Two days ago, I confidently claimed that “GPTs will NEVER solve the A::B problem”. I believed that: 1. GPTs can’t truly learn new problems, outside of their training set, 2. GPTs can’t perform long-term reasoning, no matter how simple it is. I argued both of these are necessary to invent new science; after all, some math problems take years to solve. If you can’t beat a 15yo in any given intellectual task, you’re not going to prove the Riemann Hypothesis. To isolate these issues and raise my point, I designed the A::B problem, and posted it here - full definition in the quoted tweet.

Reception, Clarification and Challenge

Shortly after posting it, some users provided a solution to a specific 7-token example I listed. I quickly pointed that this wasn’t what I meant; that this example was merely illustrative, and that answering one instance isn’t the same as solving a problem (and can be easily cheated by prompt manipulation).

So, to make my statement clear, and to put my money where my mouth is, I offered a $10k prize to whoever could design a prompt that solved the A::B problem for random 12-token instances, with 90%+ success rate.

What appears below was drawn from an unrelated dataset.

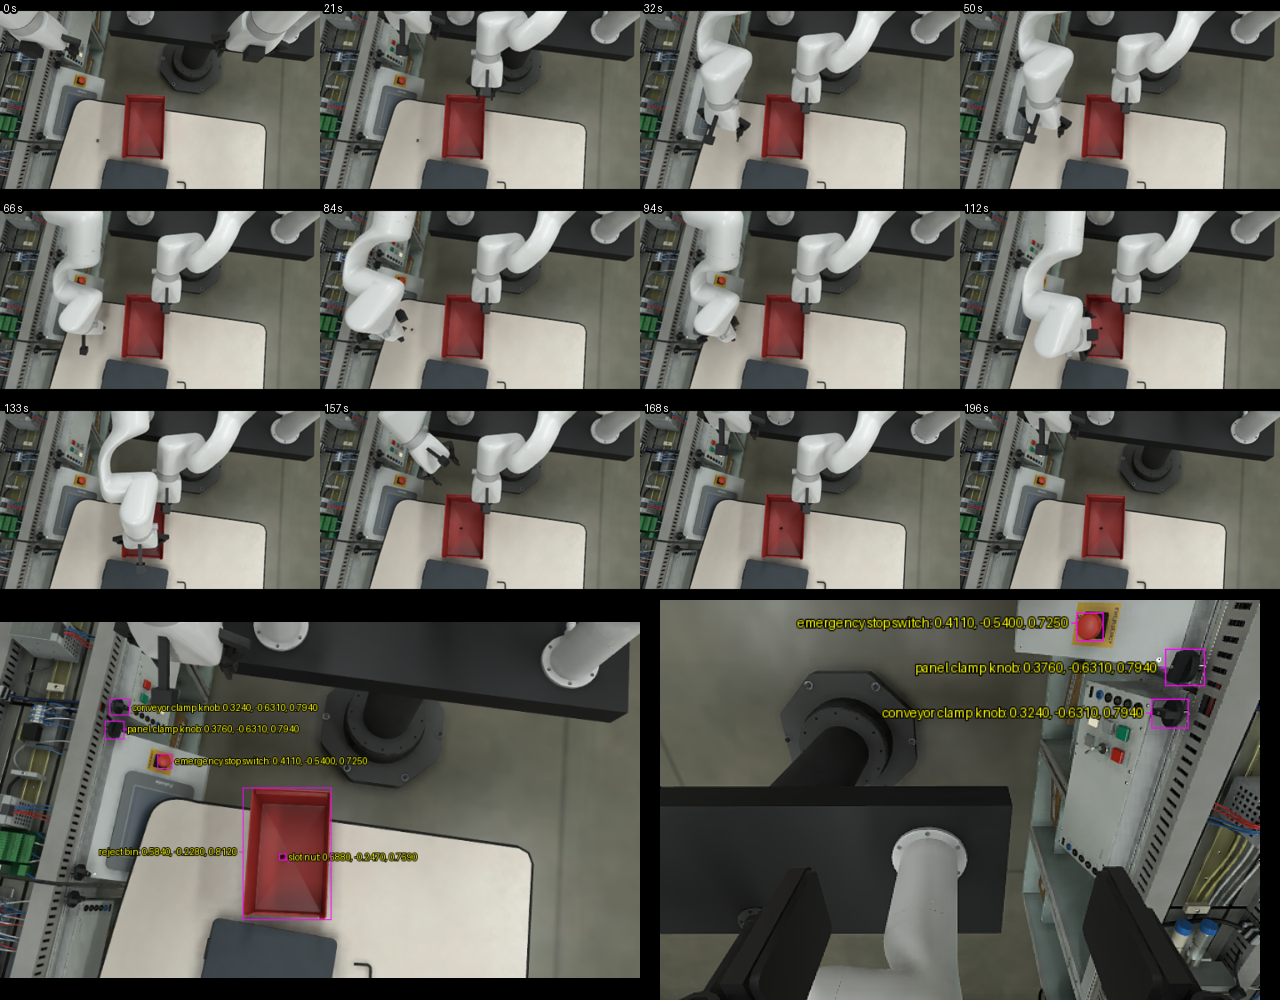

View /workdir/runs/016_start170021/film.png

That’s still an easy task, that takes an average of 6 swaps to solve; literally simpler than 3rd grade arithmetic. Yet, I firmly believed no GPT would be able to learn and solve it on-prompt, even for these small instances.

Solutions and Winner

Hours later, many solutions were submitted. Initially, all failed, barely reaching 10% success rates. I was getting fairly confident, until, later that day, @ptrschmdtnlsn and @SardonicSydney submitted a solution that humbled me. Under their prompt, Claude-3 Opus was able to generalize from a few examples to arbitrary random instances, AND stick to the rules, carrying long computations with almost zero errors. On my run, it achieved a 56% success rate.

Through the day, users @dontoverfit (Opus), @hubertyuan_ (GPT-4), @JeremyKritz (Opus) and @parth007_96 (Opus), @ptrschmdtnlsn (Opus) reached similar success rates, and @reissbaker made a pretty successful GPT-3.5 fine-tune. But it was only late that night that @futuristfrog posted a tweet claiming to have achieved near 100% success rate, by prompting alone. And he was right. On my first run, it scored 47/50, granting him the prize, and completing the challenge.

How it works!?

The secret to his prompt is… going to remain a secret! That’s because he kindly agreed to give 25% of the prize to the most efficient solution. This prompt costs $1+ per inference, so, if you think you can improve on that, you have until next Wednesday to submit your solution in the link below, and compete for the remaining $2.5k! Thanks, Bob.

How do I stand?

Corrected! My initial claim was absolutely WRONG - for which I apologize. I doubted the GPT architecture would be able to solve certain problems which it, with no margin for doubt, solved. Does that prove GPTs will cure Cancer? No. But it does prove me wrong!

Note there is still a small problem with this: it isn’t clear whether Opus is based on the original GPT architecture or not. All GPT-4 versions failed. If Opus turns out to be a new architecture… well, this whole thing would have, ironically, just proven my whole point 😅 But, for the sake of the competition, and in all fairness, Opus WAS listed as an option, so, the prize is warranted.

Who I am and what I’m trying to sell?

Wrong! I won’t turn this into an ad. But, yes, if you’re new here, I AM building some stuff, and, yes, just like today, I constantly validate my claims to make sure I can deliver on my promises. But that’s all I’m gonna say, so, if you’re curious, you’ll have to find out for yourself (:

That’s all. Thanks for all who participated, and, again - sorry for being a wrong guy on the internet today! See you.